Canadian cinema is mostly known for documentaries and art house exports. So when a dark, bilingual buddy cop action-comedy became the highest-grossing Canadian film ever, people took notice. 

On Sept. 25, the University of Winnipeg’s department of criminal justice will be presenting “Bon Cop, Bad Cop: Canadianizing the Buddy Cop Film,” a lecture by University of Toronto Institute of Technology professor Dr. Andrea Braithwaite. The lecture promises to explore the French-English divide highlighted by the film’s comedy. 

Braithwaite, whose research usually examines gendered and sexual discourses in pop culture, says her initial interest in Bon Cop, Bad Cop wasn’t all that academic. 

“I just have a soft spot for buddy cop movies,” Braithwaite admits. “Analyzing Canadian media wasn’t something I intended to do. I stumbled into it as a teaching appointment while doing my master’s degree, and I loved it. Whether it’s film, television or music, that type of analysis is my academic hobby, if such a thing exists.” 

Braithwaite’s first time seeing Bon Cop, Bad Cop struck a nerve with her love of the buddy cop genre. But it also provided insight into Canada’s bilingual and multicultural identity beyond the onscreen comedy. 

“I saw it in theatres twice when it first came out, once in Montreal and once in Toronto. They were two entirely different spectator experiences.” 

Braithwaite says the two screenings exemplified the cultural divide examined in the film. 
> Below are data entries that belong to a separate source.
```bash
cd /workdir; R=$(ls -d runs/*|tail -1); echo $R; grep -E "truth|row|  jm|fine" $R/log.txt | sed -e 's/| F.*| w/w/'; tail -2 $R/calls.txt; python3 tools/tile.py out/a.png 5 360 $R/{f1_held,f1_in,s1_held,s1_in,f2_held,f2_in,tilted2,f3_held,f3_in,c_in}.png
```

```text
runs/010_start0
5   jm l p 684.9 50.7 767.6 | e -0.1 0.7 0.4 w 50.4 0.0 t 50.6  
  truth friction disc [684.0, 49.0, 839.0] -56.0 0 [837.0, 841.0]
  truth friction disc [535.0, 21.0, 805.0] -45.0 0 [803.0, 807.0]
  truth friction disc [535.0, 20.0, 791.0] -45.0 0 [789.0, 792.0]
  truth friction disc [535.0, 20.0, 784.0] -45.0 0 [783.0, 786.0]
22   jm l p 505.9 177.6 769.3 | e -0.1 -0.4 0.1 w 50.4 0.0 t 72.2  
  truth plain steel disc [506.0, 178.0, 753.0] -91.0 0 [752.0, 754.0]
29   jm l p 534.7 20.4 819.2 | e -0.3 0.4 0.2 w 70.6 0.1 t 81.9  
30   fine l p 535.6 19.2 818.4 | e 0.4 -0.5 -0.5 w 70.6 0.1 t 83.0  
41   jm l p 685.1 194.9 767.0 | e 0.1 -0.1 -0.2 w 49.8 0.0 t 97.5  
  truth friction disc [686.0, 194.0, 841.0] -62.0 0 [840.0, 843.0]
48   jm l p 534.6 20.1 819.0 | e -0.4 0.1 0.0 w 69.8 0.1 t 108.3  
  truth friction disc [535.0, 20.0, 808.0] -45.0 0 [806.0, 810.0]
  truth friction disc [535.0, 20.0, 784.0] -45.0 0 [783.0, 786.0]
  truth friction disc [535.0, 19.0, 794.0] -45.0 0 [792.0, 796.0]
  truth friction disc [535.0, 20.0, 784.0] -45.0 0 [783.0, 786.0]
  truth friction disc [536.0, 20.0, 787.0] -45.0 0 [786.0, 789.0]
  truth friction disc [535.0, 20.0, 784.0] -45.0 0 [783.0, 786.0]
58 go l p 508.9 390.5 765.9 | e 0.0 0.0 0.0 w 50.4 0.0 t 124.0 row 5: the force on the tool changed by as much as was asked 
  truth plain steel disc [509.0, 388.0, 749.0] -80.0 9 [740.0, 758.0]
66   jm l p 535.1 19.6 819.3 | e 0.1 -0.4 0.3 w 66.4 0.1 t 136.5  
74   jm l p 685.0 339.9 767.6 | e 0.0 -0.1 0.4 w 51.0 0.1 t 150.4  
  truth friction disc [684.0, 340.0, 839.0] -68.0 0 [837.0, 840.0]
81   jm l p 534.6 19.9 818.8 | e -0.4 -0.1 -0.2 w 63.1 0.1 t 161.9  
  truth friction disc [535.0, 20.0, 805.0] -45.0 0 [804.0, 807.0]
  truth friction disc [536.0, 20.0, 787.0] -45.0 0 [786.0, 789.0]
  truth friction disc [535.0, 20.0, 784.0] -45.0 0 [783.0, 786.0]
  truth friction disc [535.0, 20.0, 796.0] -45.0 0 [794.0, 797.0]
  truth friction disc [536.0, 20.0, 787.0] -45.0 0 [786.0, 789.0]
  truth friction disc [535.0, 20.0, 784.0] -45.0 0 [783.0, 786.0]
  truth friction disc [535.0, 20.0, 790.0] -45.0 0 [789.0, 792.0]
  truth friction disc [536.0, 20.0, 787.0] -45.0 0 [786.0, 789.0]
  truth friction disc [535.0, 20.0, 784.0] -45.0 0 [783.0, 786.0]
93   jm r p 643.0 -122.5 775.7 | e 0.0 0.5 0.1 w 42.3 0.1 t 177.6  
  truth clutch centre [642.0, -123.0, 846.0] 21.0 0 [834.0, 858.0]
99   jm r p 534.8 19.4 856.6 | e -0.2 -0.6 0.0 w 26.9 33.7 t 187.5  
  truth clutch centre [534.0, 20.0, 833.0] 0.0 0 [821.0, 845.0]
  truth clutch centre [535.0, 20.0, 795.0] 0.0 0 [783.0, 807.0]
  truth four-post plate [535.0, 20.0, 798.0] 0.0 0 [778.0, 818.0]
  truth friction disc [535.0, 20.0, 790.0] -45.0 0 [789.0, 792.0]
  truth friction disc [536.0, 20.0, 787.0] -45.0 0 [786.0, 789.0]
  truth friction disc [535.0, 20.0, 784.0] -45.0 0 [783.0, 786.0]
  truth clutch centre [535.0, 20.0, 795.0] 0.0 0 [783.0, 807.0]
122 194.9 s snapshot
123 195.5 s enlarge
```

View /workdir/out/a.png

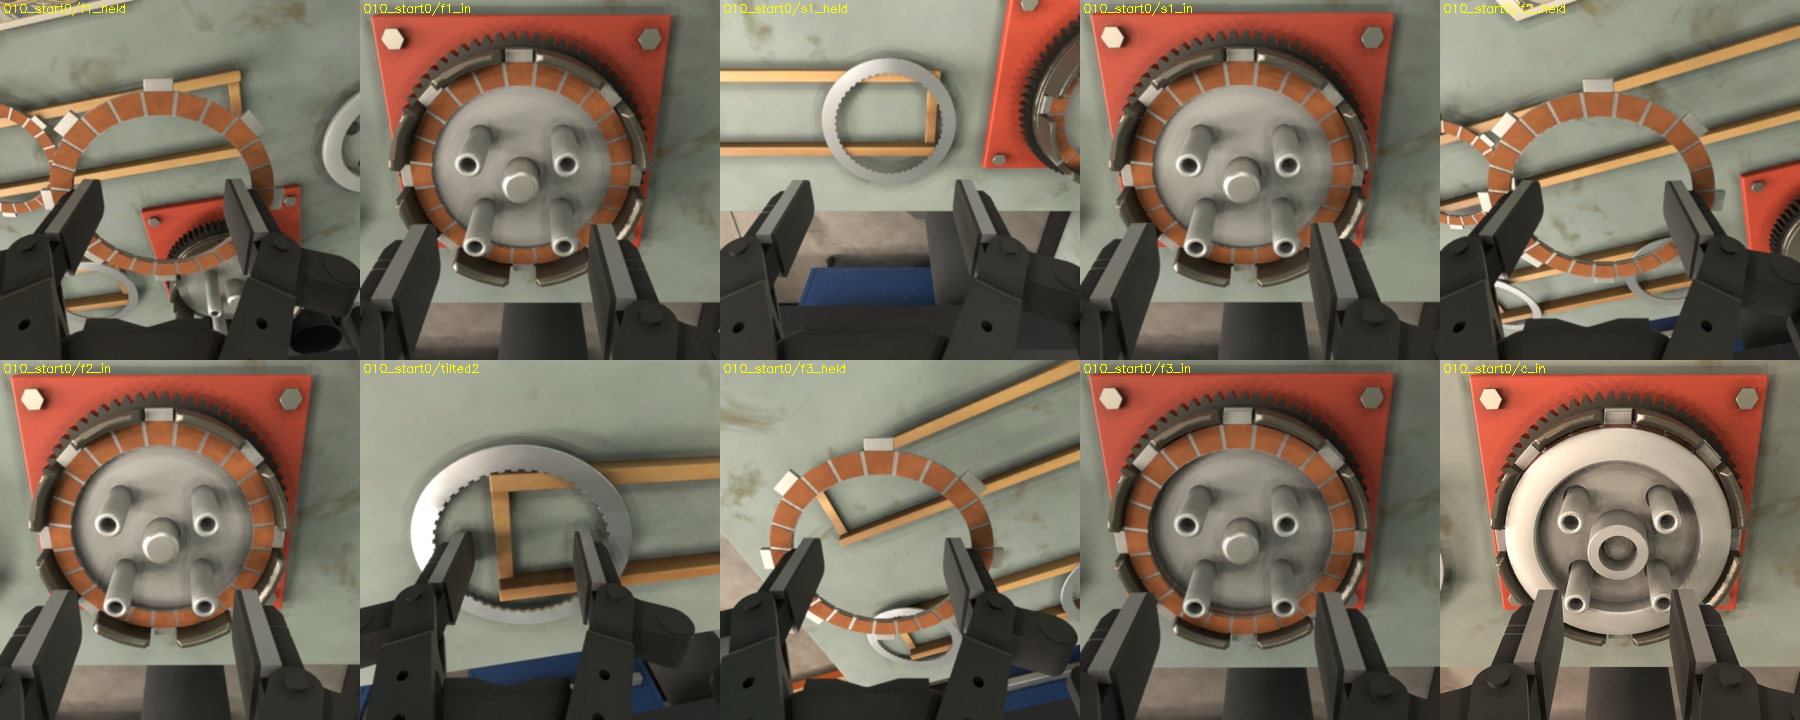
“The Montreal theatre was packed and it wasn’t even opening weekend,” Braithwaite explains. “It was very communal, with lots of laughter. Toronto was maybe a third full. There wasn’t the same kind or amount of laughs. People didn’t seem to enjoy it in the same way.” 

The film’s nearly $13 million box-office gross was, in Braithwaite’s opinion, fueled by the divide evidenced in those screenings. 

“I think what helped the film’s success is how it takes the idea of the two solitudes, which there’s a long history of, and rewrites the US buddy cop film as a story of two solitudes,” Braithwaite says. “The genre is usually a way to explore bumbling American race relations.” 

The bilingual and cross-cultural approach of Bon Cop, Bad Cop isn’t the only thing making the film a rarity. It’s also one of Canada’s few successful popcorn films in a country that rarely excels in pop genre cinema. 

“That wasn’t always the case,” Braithwaite explains. “There were ‘the shelter years’, when companies could give money to support film production. Basically, they funded schlocky B movies for tax rebates. Porky’s [the previous record holder for highest-grossing Canadian film] comes out of that period.” 

Braithwaite thinks the current Canadian media landscape, which largely lacks that type of pop cinema, could learn something from Bon Cop, Bad Cop

“Canadians have a tendency to believe our media is culturally superior to or smarter than the US,” Braithwaite says. “We think it’s deeper or more high-brow. Then we go out and see those American genre pictures. It’s a love-hate relationship and it’s a shame. We could use more Canadian genre films.” 

Dr. Braithwaite’s lecture is on Sept. 25 and runs 12:30-1:30pm in room 2M70.

Published in Volume 70, Number 3 of The Uniter (September 24, 2015)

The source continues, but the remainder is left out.